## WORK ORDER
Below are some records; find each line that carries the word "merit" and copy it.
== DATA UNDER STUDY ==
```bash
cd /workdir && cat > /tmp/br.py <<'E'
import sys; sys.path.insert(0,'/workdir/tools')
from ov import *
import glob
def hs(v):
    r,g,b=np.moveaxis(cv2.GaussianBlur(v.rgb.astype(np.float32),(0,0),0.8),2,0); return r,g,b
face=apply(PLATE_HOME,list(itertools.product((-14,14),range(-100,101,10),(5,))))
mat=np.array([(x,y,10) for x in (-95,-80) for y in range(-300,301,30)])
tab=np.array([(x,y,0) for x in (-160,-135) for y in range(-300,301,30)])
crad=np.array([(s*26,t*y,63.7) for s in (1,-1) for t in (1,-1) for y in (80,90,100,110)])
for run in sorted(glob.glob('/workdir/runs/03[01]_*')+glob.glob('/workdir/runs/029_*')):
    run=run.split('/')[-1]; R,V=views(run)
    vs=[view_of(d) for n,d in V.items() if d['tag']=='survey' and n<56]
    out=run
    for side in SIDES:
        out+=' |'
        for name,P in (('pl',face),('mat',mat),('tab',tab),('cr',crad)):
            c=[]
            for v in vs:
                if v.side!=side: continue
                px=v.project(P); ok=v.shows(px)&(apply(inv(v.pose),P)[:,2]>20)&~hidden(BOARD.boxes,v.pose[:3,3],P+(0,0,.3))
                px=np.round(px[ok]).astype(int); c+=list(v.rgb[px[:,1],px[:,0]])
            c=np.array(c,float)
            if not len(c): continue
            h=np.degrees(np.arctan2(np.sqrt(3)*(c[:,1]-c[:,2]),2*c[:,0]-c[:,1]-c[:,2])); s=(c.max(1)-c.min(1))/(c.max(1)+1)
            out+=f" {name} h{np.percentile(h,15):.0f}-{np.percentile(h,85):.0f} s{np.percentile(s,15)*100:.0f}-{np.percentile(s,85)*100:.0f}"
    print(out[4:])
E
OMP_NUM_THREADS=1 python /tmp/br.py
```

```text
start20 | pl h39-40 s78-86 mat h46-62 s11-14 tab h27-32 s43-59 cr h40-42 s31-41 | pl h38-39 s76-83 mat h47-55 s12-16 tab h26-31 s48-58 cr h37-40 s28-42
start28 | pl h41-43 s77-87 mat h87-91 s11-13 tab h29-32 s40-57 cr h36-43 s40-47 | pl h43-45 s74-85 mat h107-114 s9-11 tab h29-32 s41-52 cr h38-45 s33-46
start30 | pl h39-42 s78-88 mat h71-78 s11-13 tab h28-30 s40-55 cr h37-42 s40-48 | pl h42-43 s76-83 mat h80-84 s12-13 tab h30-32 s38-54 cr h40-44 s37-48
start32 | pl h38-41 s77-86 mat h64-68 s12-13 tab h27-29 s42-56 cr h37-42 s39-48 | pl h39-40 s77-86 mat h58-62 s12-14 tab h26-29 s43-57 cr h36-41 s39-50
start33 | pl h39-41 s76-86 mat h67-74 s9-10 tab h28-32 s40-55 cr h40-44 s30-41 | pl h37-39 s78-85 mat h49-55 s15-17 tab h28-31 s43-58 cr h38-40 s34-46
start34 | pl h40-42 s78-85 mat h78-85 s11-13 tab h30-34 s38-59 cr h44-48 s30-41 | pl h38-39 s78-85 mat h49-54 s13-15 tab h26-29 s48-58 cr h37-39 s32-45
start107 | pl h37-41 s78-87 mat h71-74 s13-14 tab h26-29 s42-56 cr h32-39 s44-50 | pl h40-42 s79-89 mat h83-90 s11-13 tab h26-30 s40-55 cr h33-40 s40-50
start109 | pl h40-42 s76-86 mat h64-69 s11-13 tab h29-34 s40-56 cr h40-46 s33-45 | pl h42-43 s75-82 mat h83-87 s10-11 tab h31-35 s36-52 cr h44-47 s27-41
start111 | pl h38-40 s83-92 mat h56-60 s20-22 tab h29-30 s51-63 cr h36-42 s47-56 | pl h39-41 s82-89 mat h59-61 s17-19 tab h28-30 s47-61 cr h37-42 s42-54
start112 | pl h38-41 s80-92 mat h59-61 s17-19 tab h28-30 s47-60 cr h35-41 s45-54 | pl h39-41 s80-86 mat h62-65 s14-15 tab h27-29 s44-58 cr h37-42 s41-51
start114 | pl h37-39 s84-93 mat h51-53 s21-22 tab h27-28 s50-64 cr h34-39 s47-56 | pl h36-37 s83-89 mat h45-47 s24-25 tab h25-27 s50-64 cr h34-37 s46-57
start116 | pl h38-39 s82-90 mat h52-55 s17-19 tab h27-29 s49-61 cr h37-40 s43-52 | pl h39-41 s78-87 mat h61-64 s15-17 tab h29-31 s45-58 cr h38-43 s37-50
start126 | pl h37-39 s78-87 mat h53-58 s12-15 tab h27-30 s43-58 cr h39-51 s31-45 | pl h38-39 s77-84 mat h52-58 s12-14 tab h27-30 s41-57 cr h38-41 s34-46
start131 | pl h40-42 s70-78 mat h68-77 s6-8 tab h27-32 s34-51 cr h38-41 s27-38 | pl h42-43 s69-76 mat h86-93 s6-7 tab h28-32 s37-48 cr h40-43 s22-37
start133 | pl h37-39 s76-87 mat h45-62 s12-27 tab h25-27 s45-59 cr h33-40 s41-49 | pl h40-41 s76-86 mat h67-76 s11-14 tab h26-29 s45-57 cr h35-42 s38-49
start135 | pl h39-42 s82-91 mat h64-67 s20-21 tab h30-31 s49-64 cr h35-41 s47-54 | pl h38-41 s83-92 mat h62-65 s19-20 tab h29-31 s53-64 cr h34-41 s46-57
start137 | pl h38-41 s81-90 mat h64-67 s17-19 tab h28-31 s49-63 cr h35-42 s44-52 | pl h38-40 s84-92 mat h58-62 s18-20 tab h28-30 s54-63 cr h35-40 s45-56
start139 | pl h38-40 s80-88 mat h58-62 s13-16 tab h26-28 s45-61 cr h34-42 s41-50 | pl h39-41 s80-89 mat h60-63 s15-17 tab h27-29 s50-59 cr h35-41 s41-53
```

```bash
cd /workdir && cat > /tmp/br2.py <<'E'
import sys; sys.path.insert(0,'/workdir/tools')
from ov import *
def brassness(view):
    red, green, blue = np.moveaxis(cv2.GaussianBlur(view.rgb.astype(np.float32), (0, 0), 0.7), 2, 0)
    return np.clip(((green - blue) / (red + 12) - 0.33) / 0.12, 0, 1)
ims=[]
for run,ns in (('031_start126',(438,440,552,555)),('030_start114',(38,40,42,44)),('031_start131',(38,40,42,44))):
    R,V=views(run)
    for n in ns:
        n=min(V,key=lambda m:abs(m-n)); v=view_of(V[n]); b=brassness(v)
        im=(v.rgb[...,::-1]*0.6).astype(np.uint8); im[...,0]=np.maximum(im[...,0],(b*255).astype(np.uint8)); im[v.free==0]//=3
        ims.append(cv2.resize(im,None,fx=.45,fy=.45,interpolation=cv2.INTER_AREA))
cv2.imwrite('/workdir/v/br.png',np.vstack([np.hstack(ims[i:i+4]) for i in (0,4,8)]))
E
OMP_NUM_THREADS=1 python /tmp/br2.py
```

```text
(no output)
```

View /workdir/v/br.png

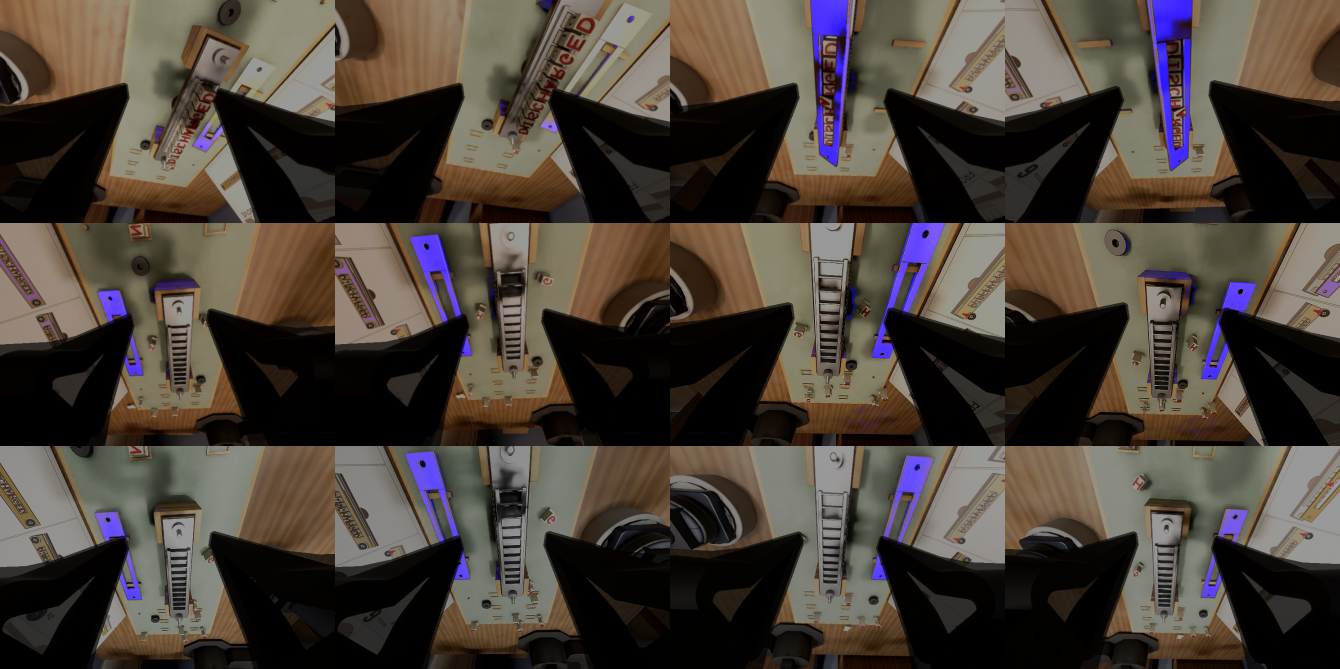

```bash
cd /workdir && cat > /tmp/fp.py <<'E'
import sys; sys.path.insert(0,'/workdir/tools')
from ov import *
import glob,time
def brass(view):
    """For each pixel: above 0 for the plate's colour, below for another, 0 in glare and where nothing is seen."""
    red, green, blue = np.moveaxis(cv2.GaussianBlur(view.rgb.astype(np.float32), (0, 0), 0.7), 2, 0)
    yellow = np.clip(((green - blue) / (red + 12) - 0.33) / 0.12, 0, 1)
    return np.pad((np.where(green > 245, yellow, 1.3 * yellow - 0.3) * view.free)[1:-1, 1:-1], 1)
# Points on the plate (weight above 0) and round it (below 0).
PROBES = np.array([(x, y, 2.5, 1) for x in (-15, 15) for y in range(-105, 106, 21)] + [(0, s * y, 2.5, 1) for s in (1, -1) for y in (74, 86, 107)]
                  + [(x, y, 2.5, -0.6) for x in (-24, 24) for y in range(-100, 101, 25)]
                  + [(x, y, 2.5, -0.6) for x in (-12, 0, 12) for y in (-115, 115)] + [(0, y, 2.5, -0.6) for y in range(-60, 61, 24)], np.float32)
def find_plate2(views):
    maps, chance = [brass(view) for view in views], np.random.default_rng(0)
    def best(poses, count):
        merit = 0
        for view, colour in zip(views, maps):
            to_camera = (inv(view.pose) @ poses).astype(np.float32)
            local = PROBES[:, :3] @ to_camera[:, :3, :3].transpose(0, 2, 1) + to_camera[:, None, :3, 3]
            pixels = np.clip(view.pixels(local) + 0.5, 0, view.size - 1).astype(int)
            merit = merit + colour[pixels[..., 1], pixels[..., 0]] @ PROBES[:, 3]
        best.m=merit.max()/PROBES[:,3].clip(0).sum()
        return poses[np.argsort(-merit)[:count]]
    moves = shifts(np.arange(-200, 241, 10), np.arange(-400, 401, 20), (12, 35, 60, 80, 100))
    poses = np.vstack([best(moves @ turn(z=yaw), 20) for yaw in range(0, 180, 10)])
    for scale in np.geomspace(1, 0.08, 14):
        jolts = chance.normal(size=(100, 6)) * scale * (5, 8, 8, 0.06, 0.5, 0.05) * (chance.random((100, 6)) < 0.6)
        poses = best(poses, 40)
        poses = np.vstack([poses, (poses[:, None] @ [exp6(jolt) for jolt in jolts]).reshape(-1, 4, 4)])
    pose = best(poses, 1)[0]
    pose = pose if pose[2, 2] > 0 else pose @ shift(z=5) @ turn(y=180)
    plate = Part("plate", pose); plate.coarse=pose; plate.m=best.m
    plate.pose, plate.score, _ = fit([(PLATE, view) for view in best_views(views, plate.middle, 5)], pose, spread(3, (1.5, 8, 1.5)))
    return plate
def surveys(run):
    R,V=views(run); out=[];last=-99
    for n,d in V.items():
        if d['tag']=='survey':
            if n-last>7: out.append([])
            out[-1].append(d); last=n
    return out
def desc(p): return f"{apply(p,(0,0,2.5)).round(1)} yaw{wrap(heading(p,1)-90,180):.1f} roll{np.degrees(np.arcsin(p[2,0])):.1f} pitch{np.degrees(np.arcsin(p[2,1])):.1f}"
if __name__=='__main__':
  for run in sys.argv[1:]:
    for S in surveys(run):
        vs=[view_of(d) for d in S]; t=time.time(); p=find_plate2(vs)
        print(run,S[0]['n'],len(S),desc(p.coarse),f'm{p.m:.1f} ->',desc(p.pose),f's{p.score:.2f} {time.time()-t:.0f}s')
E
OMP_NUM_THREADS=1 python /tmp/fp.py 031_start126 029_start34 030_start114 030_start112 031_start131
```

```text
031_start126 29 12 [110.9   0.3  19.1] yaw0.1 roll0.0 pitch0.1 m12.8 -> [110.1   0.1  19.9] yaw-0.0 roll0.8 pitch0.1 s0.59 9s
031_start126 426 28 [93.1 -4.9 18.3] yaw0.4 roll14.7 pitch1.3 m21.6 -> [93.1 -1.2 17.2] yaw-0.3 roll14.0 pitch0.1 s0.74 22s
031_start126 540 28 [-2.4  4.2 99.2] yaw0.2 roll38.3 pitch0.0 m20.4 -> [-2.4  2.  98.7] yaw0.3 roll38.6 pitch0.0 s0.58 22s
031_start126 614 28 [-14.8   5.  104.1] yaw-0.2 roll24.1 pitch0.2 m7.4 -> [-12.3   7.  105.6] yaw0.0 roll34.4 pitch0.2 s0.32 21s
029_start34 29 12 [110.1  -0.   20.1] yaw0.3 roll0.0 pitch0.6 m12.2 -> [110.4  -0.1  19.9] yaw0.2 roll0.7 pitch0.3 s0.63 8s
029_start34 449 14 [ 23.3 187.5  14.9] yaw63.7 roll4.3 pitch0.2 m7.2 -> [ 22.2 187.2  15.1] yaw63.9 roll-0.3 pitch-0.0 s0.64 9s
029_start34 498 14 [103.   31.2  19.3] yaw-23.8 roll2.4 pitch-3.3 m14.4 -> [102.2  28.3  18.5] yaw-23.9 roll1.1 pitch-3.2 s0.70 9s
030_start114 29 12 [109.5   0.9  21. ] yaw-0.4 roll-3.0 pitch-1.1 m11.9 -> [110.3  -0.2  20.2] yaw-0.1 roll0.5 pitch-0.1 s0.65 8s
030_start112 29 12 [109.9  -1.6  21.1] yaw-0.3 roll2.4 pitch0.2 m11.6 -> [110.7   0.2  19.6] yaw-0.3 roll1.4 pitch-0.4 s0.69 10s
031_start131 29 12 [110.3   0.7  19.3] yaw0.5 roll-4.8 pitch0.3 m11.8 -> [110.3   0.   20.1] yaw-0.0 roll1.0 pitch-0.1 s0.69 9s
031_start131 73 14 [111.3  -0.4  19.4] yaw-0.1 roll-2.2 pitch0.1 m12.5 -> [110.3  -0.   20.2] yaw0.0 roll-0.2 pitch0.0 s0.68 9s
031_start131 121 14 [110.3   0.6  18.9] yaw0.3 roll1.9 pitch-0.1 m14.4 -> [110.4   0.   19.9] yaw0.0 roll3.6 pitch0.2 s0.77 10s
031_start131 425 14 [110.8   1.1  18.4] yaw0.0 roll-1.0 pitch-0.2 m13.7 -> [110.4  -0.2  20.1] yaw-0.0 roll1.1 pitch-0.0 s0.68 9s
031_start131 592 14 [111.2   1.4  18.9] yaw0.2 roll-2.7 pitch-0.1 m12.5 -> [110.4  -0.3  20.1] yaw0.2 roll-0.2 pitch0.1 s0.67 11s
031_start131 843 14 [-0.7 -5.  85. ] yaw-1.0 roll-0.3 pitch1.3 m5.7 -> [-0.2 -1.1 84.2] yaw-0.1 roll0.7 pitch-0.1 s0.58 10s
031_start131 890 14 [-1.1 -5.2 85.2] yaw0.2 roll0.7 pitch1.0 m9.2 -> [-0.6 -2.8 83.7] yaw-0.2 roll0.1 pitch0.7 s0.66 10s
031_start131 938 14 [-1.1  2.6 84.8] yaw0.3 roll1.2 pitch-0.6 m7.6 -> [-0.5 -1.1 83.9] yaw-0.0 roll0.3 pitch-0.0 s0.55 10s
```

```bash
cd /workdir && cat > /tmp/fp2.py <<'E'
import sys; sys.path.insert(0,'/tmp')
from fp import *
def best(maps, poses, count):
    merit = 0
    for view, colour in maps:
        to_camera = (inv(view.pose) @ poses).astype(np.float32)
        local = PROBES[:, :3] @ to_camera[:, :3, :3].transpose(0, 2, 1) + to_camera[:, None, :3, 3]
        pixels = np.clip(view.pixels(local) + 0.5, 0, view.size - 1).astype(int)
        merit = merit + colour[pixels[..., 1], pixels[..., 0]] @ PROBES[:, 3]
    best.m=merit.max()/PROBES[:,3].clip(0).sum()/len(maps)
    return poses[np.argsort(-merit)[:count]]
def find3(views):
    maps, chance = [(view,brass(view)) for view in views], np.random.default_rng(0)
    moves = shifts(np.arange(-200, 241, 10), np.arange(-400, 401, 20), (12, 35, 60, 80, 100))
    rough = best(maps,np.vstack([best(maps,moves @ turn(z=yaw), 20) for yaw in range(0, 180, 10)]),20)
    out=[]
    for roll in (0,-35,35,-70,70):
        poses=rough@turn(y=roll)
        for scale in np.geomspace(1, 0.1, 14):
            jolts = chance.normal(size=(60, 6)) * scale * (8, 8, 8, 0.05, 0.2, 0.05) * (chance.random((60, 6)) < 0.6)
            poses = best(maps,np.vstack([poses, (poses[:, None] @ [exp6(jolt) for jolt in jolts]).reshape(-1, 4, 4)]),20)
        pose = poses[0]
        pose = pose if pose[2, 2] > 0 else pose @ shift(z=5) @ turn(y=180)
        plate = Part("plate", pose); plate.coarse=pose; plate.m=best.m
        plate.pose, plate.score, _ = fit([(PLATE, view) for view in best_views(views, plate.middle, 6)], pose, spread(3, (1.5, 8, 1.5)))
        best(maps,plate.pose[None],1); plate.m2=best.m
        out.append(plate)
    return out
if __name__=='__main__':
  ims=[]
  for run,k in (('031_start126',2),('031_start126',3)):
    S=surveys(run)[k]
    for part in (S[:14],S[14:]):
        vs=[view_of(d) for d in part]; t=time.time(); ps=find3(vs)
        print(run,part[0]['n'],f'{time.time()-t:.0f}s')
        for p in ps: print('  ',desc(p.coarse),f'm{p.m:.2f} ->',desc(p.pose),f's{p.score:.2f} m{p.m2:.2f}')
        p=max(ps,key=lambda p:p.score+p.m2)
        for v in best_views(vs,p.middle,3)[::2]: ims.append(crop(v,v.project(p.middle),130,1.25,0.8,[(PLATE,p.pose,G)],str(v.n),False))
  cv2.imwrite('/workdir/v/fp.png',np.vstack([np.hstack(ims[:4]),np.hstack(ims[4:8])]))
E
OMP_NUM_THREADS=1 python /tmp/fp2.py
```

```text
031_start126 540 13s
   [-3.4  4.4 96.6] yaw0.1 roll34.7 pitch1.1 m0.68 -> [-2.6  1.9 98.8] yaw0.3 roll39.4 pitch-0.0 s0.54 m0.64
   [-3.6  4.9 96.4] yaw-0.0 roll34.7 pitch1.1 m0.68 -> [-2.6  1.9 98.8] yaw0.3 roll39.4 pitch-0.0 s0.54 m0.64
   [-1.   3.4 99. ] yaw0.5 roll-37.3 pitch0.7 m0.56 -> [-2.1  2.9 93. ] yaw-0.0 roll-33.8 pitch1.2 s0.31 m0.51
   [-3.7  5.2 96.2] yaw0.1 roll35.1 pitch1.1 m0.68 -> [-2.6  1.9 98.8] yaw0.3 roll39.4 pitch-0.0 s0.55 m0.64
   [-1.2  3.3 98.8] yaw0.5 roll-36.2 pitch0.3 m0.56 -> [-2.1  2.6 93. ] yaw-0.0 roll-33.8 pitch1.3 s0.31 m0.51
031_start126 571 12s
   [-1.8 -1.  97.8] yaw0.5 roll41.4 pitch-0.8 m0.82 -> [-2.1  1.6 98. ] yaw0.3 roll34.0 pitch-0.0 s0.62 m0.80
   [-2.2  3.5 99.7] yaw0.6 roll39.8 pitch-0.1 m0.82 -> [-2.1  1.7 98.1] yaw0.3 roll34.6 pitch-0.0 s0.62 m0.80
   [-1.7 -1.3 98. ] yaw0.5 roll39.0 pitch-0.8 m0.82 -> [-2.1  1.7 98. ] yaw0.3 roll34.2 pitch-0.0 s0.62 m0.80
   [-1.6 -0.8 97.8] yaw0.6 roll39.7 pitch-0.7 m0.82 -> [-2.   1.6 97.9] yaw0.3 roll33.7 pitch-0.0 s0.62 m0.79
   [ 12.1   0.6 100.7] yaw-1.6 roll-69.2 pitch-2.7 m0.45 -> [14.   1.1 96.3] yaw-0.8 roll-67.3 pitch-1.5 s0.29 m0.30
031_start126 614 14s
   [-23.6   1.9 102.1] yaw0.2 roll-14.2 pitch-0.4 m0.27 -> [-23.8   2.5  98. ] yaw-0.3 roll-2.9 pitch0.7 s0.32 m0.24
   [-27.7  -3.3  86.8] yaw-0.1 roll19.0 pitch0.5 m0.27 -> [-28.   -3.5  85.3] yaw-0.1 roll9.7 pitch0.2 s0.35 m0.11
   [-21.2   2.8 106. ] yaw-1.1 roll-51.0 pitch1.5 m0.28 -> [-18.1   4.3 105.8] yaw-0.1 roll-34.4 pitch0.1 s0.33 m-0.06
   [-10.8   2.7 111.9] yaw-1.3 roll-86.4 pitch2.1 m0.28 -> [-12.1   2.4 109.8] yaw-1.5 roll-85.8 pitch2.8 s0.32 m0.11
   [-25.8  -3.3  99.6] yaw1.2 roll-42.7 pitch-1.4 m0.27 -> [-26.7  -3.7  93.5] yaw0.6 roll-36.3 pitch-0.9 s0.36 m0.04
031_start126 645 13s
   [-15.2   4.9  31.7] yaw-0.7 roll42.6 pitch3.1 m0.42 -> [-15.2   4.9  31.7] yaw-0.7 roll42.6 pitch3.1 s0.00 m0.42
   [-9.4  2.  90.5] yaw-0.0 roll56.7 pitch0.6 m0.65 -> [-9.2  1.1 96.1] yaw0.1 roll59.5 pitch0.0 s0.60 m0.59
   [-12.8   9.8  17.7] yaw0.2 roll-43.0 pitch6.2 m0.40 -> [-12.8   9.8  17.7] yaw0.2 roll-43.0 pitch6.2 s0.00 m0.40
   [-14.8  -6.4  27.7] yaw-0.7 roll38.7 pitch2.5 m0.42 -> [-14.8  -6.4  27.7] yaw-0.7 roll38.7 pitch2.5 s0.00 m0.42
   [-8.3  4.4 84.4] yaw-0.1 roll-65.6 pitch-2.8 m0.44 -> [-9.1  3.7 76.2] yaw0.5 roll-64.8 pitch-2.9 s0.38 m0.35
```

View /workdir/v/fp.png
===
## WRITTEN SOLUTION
        merit = 0
            merit = merit + colour[pixels[..., 1], pixels[..., 0]] @ PROBES[:, 3]
        best.m=merit.max()/PROBES[:,3].clip(0).sum()
        return poses[np.argsort(-merit)[:count]]
    merit = 0
        merit = merit + colour[pixels[..., 1], pixels[..., 0]] @ PROBES[:, 3]
    best.m=merit.max()/PROBES[:,3].clip(0).sum()/len(maps)
    return poses[np.argsort(-merit)[:count]]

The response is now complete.